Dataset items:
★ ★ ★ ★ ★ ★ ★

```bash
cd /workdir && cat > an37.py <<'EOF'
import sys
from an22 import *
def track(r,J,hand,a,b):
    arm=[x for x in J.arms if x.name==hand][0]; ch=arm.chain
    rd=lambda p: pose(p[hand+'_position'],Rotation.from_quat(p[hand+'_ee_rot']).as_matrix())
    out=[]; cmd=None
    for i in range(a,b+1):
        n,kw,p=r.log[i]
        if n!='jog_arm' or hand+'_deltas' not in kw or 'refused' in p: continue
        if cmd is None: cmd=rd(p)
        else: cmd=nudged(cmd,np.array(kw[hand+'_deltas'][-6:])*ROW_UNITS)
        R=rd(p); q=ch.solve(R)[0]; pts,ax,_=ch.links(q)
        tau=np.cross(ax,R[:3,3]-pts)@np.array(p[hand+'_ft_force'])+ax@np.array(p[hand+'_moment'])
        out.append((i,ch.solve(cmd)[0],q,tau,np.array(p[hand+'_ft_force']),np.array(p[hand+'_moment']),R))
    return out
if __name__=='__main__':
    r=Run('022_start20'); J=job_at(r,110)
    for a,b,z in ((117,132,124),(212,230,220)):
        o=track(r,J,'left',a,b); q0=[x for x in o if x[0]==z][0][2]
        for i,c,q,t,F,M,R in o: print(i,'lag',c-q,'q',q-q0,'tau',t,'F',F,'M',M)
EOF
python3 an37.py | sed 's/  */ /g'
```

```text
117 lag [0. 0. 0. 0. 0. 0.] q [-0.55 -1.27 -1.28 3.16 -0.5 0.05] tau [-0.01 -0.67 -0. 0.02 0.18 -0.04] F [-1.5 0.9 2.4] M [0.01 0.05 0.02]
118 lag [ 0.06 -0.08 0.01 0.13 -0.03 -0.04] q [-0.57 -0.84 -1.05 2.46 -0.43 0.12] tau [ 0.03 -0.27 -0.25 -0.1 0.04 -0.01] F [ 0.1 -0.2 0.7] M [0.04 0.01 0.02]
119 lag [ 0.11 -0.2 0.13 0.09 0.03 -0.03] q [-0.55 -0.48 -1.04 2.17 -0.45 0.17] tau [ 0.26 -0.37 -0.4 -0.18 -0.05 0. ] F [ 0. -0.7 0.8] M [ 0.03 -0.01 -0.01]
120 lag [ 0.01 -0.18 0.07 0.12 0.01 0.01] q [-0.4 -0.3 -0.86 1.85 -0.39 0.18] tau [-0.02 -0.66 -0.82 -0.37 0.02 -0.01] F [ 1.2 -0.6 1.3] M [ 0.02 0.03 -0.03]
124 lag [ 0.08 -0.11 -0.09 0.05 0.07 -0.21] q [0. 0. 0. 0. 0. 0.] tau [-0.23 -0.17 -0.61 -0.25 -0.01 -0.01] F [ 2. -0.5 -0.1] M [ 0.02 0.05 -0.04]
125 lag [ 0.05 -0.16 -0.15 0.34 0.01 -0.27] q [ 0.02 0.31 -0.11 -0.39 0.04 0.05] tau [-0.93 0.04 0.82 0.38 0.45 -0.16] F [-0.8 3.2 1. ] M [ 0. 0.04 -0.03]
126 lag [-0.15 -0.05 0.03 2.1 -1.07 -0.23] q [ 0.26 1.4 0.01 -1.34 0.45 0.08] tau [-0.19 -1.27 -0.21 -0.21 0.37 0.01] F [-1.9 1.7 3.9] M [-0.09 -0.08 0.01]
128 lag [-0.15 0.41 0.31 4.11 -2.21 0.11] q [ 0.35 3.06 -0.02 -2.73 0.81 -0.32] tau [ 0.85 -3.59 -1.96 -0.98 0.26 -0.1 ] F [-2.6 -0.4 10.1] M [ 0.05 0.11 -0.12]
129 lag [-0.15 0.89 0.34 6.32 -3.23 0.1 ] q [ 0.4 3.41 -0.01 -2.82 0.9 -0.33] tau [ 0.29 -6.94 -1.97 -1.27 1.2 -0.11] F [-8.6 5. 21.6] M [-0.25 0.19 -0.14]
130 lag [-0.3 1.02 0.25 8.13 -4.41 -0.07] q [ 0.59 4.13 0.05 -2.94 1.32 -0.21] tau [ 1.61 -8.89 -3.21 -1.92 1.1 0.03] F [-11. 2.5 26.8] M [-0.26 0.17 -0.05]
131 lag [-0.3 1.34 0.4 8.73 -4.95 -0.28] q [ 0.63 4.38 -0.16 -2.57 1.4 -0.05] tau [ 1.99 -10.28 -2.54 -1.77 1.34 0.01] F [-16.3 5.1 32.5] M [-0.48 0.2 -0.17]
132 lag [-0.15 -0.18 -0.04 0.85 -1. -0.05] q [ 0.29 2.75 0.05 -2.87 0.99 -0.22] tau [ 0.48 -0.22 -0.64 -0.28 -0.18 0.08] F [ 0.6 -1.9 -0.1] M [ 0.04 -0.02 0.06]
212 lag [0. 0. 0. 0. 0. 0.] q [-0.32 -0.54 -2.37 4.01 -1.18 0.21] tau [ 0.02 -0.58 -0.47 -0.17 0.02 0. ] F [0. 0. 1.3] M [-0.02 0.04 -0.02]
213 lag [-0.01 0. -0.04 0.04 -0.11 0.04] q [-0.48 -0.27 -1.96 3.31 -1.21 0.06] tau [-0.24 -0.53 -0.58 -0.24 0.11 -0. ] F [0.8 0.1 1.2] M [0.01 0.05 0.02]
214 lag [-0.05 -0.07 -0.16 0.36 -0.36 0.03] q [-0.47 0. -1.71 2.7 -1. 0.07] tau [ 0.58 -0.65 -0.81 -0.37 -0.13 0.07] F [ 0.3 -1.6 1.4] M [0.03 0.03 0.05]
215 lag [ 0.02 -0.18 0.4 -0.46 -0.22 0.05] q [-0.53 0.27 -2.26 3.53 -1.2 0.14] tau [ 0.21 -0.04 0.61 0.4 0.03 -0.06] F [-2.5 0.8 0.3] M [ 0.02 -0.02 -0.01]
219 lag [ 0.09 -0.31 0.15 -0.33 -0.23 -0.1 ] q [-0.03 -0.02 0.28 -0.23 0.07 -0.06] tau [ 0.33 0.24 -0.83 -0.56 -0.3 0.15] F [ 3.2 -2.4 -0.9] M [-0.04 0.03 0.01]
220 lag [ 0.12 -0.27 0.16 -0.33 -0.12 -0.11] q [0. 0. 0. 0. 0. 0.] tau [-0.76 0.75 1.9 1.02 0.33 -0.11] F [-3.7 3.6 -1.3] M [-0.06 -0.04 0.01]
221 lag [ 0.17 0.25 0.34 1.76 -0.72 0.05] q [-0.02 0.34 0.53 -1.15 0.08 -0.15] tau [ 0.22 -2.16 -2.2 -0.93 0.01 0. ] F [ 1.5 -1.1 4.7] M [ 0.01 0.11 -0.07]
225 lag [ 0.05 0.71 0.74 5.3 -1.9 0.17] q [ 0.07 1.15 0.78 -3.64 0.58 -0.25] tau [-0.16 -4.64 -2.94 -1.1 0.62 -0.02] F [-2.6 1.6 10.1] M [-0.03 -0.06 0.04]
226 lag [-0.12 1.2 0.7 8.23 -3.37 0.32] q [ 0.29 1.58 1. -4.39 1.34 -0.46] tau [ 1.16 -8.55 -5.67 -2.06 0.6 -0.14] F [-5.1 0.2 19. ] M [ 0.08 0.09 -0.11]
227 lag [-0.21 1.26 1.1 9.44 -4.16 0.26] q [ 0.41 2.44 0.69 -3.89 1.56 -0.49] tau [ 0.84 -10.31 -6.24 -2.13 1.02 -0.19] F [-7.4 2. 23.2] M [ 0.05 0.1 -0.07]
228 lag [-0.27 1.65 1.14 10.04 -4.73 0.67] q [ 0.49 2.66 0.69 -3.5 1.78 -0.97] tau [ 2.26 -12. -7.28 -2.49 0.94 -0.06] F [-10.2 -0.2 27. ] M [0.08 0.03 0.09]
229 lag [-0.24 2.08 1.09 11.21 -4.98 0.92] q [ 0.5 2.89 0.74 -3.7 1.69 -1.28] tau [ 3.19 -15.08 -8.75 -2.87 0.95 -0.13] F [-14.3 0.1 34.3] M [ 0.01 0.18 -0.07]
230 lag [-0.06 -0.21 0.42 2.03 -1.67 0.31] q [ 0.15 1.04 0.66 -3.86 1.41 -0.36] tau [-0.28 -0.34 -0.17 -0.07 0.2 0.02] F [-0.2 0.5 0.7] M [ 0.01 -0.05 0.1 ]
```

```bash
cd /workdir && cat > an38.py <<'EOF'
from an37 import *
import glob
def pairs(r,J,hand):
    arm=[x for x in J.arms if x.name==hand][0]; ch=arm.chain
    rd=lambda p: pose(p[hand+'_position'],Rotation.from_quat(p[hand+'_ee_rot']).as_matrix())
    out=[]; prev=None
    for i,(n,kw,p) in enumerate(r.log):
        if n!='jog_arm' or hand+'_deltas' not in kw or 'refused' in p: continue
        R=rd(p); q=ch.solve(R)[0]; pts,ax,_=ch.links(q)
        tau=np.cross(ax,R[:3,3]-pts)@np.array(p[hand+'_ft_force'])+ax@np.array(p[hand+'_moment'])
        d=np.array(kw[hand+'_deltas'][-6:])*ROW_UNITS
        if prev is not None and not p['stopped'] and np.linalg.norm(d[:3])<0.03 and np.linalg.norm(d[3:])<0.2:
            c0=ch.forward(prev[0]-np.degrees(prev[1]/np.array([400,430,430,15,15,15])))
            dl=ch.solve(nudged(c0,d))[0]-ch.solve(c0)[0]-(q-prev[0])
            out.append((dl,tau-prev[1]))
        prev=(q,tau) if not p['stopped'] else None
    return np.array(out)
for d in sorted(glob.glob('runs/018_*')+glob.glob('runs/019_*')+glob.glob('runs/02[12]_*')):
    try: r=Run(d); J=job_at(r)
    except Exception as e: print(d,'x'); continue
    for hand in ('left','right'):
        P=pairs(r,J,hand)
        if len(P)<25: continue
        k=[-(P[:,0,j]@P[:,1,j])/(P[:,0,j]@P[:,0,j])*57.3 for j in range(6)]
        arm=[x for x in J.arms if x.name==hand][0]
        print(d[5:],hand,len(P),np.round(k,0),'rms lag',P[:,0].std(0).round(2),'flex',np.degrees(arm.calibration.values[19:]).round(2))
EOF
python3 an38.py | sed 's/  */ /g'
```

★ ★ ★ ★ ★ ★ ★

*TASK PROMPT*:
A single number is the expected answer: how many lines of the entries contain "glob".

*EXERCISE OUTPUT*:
2